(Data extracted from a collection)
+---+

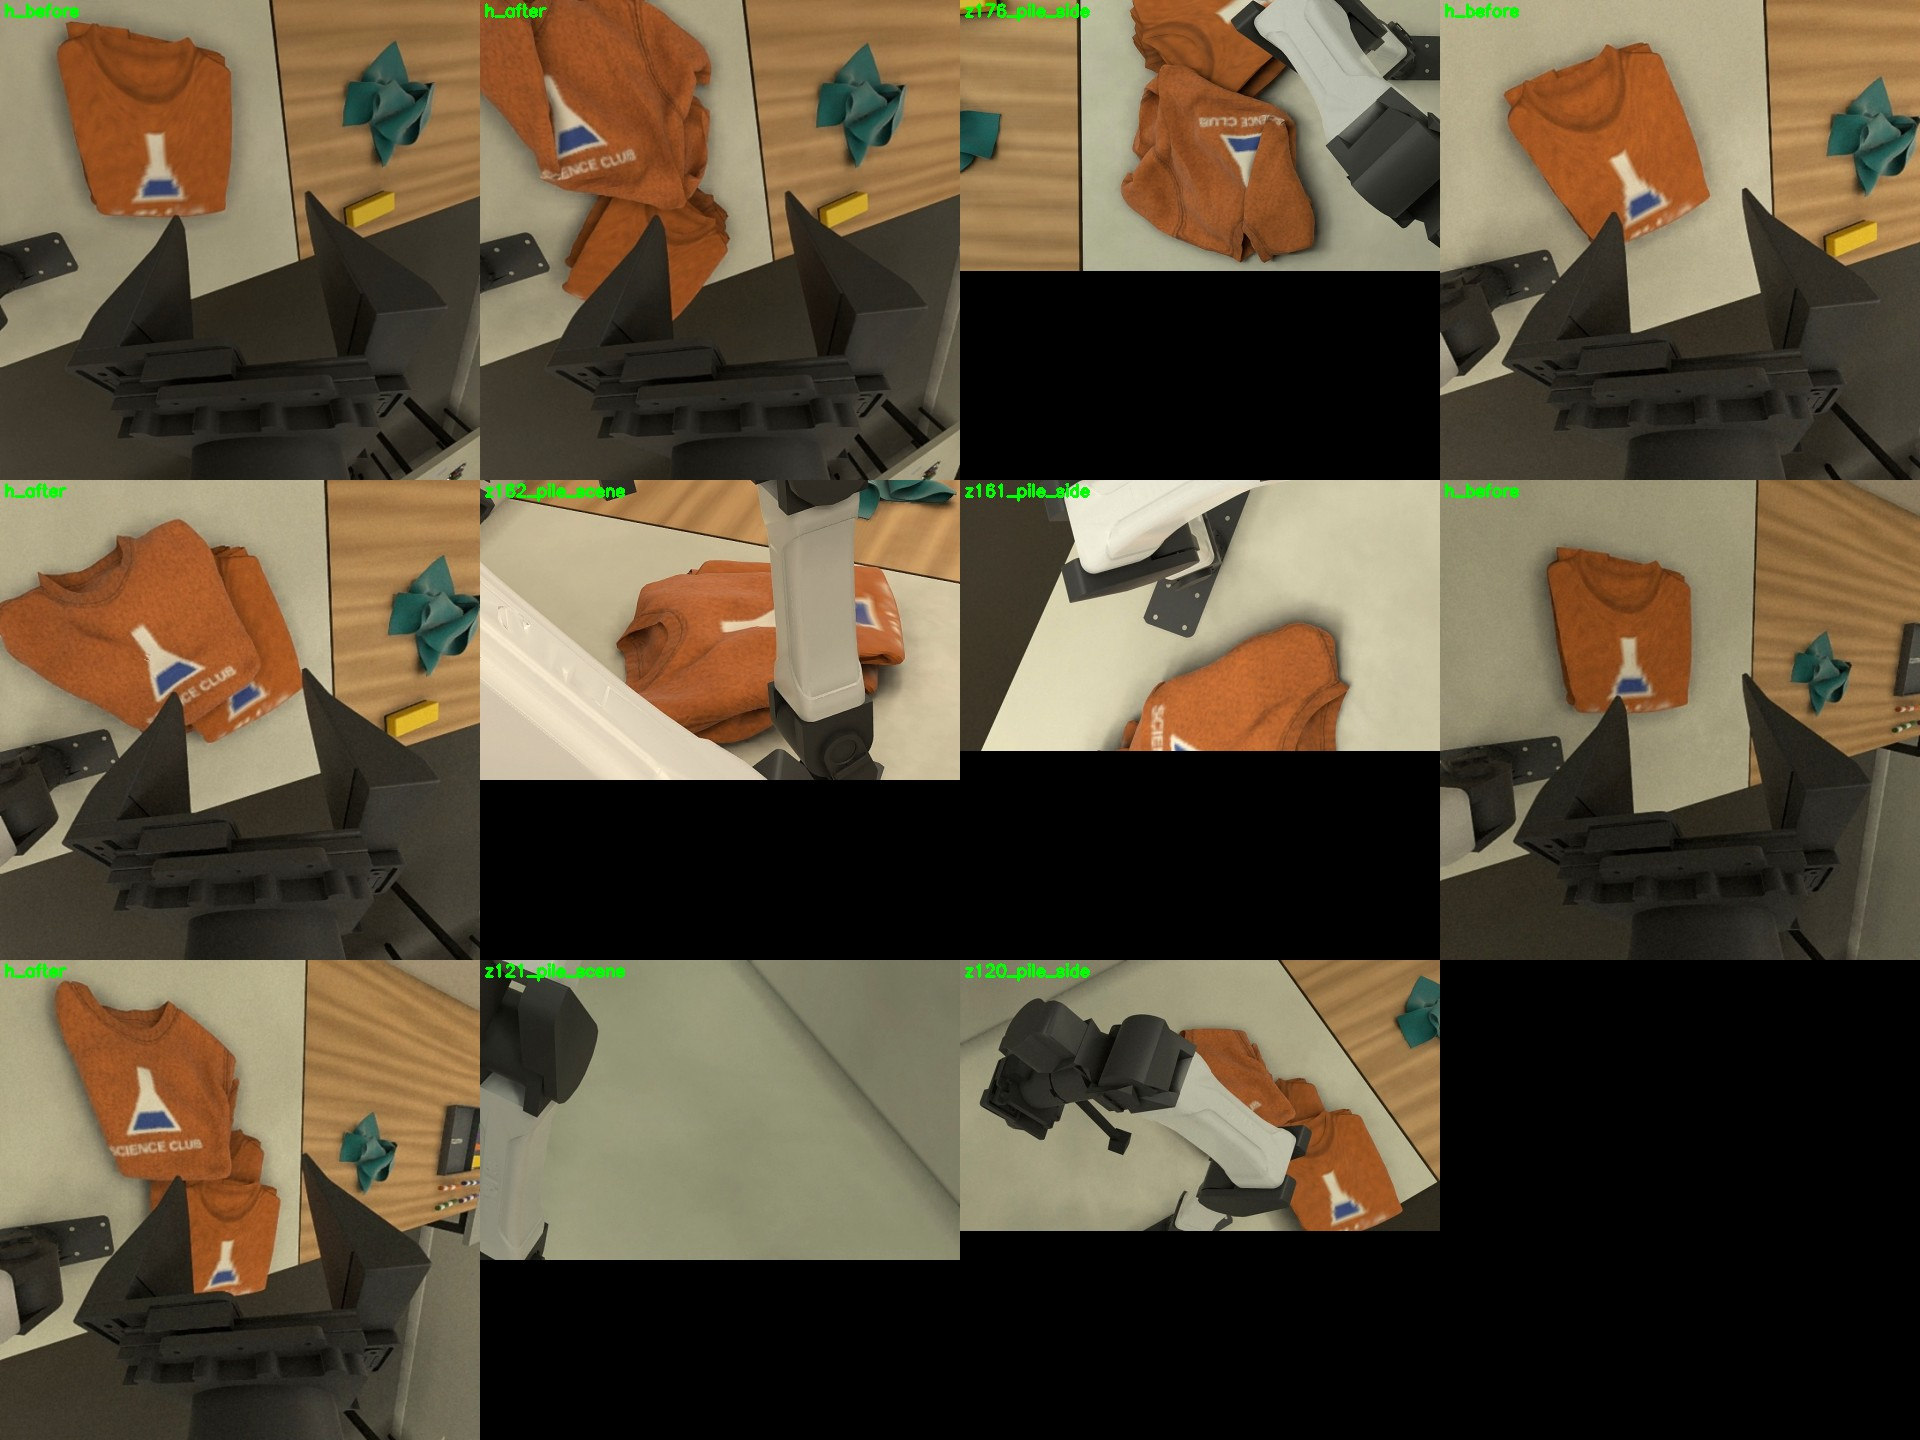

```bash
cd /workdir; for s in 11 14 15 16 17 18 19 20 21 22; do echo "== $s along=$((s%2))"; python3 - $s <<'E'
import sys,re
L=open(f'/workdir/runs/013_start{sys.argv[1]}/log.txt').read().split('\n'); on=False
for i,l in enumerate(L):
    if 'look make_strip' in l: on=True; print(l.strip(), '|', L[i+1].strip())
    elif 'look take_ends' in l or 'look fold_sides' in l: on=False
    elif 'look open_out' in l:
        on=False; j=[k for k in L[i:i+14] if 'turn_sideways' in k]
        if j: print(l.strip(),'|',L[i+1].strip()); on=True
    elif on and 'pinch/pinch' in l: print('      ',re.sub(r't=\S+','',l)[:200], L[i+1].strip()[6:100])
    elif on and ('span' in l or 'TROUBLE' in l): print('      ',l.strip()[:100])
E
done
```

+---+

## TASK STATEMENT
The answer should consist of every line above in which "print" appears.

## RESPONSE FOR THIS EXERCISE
    if 'look make_strip' in l: on=True; print(l.strip(), '|', L[i+1].strip())
        if j: print(l.strip(),'|',L[i+1].strip()); on=True
    elif on and 'pinch/pinch' in l: print('      ',re.sub(r't=\S+','',l)[:200], L[i+1].strip()[6:100])
    elif on and ('span' in l or 'TROUBLE' in l): print('      ',l.strip()[:100])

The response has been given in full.